In November that year the club went full-time, the ninth Conference club to do so (4).

In September 2007 the club got the go-ahead for the redevelopment of their stadium.  Ingram promised he would “provide a stadium worthy of our fans, community and town” (5).  In November the same year there was a structural re-organisation – Ingram  stepped back a bit, becoming Chairman of Woking Football Club (Holdings) Limited, while David Taylor became Chairman of the club (6).

Taylor adopted a hard line, sacking manager Frank Gray and his assistant Gerry Murphy (7), and announcing that “nothing will stop me being the chairman that takes this club into the football league” (8).  Furthermore he declared “I place on record, if the next man doesn’t deliver I will go as well” (9).

The following month Kim Grant was appointed manager (10), with Taylor upping the ante thus: “I will go if we do not get promoted in three seasons”.  Grant found himself sacked in September after seven games of the new season (11) after a disappointing start.  Taylor at this point offered to resign, a move rejected by the board (12).

Shortly afterwards Ingram really started to try and distance himself.  He was reported to be underwriting the club to the tune of £350,000 per season, but said that he intended to stop carrying on with his support from May 2009 (13).  Property developers, banks and the recession were to blame for the lack of progress with the stadium redevelopment.

In November, new Commercial Manager Geoff Chapple ‘rubbished plans’ for the club to revert to a part-time employment basis (14).  A share offer was placed via the Supporters Trust (15).  The following month spoke out in favour of regionalisation at the Conference level, commenting that (16).

January saw a slight change in financial strategy.  In an interview Taylor said “The decision we’ve taken is not to go fully part-time but, instead, to focus on getting the best set of players we can within the playing budget, regardless of whether they are full-time or part-time” (17).

By March last year there was talk of local businessman Shahid Azeem becoming involved in the club in some as yet unspecified way (18), although it would probably be at board level.  Shortly afterwards Taylor turned his attention back to the footballing side, sacking the latest manager, Phil Gilchrist (19).  He explained “The team weren’t even sweating [at half time].  That’s not what I want from a club, players who play for Woking will play with pride and give everything.  I got my fellow directors together and asked them their opinion, and as a board we made the decision at the end of the game”.  Ah, the old sweat factor as the determinant of whether to sack someone else.

Less than a fortnight later Taylor announced his intention of sacking himself, as soon as the club’s long-term future was clarified at the end of the season: “It was always my intention at some stage to stand down once the Kim decision happened.  I’ll stay on until something firm is place for this club.” (20).  It had always been his intention to resign after sacking Kim Grant apparently.  He offered three reasons for his decision: “One is that I made a mistake, I have to pay for that mistake and I have paid for that mistake every moment of every day for the whole of the season if anyone is in any doubt about that.  Secondly I can sit and complain or I can actually get up and do something and I am now making sure the future of this club is a lot brighter than it has been for the last 12 years.  I’ve been involved overseas and in this country speaking to potential purchasers and other shareholders.  The third reason is I do have to have some sanity back.

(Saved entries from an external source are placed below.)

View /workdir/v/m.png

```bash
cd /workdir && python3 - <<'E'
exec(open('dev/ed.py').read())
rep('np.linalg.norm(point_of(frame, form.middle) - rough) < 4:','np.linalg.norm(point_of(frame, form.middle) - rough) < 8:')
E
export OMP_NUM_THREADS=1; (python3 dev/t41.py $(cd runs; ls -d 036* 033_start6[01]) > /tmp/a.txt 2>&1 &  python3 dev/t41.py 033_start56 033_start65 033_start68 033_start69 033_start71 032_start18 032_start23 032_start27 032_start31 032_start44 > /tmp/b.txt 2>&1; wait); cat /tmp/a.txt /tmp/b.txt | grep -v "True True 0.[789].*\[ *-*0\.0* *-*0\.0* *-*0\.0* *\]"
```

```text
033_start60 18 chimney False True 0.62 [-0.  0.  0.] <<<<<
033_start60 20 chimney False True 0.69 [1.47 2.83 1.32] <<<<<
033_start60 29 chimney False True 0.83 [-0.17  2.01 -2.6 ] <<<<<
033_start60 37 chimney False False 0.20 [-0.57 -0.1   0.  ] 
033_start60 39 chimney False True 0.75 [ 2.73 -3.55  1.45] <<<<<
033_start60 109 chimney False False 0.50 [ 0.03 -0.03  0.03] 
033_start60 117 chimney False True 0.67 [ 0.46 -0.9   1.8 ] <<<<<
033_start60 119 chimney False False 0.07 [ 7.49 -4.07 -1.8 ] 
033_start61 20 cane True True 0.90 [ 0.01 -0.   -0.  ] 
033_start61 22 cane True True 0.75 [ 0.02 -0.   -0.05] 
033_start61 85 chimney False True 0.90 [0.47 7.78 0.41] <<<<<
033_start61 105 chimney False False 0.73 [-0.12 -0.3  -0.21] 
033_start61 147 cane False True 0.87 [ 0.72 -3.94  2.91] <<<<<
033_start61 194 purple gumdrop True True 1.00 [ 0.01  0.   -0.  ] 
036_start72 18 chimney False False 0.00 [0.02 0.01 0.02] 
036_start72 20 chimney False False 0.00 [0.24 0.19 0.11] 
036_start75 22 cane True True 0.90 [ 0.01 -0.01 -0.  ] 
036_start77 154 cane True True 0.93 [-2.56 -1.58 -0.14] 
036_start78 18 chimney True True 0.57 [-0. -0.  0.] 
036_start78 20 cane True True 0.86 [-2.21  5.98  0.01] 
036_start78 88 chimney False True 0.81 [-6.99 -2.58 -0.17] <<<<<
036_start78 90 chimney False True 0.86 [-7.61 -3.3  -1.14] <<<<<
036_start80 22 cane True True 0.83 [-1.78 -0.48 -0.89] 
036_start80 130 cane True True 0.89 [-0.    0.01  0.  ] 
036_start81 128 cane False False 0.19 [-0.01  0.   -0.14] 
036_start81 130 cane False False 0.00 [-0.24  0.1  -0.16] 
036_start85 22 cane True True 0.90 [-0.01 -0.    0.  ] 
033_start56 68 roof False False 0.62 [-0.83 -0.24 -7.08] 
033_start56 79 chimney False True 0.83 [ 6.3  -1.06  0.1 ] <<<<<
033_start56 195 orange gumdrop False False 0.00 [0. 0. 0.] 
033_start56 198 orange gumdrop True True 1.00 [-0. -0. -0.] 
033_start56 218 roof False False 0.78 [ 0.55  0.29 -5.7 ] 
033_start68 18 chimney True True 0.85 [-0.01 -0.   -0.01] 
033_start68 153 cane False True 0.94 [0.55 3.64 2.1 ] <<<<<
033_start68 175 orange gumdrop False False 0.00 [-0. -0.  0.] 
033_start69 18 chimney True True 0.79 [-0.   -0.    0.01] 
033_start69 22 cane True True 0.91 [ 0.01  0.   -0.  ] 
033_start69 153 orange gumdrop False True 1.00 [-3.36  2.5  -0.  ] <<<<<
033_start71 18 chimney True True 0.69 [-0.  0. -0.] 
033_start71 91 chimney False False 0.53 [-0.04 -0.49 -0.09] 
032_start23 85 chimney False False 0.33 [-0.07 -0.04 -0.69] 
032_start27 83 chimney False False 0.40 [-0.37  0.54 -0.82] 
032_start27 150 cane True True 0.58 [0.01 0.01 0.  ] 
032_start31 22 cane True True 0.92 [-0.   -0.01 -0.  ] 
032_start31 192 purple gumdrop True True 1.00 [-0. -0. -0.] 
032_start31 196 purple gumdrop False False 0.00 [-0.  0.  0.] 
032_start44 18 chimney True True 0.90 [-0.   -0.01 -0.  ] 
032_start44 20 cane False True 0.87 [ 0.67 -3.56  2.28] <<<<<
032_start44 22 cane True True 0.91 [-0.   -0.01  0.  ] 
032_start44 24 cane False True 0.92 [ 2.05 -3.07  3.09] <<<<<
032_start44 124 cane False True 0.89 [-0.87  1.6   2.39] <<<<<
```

I cannot wait to be either just a director or just going back on the terraces.”  The club meantime was moving towards relegation.

Ingram then announced that he was ‘giving the club back to the fans’ (21), a simple matter of him relinquishing his shares and fans buying them.  A current major shareholder, Peter Jordan, who had also helped bankroll the club in the past, offered an interesting insight into how ‘benefactors’ see themselves – “I do it as a hobby. I don’t drink, I don’t smoke, this is how I spend my money. There are lots of people out there who want to put money into the club”.

In June 2009, Taylor finally did stand down, and Shahid Azeem was appointed Chairman (22).

Ingram appears to have carried out his threat of withdrawing funding, as in August it was reported that striker  Craig Watkins had to pay his own transfer fee when joining the club (23).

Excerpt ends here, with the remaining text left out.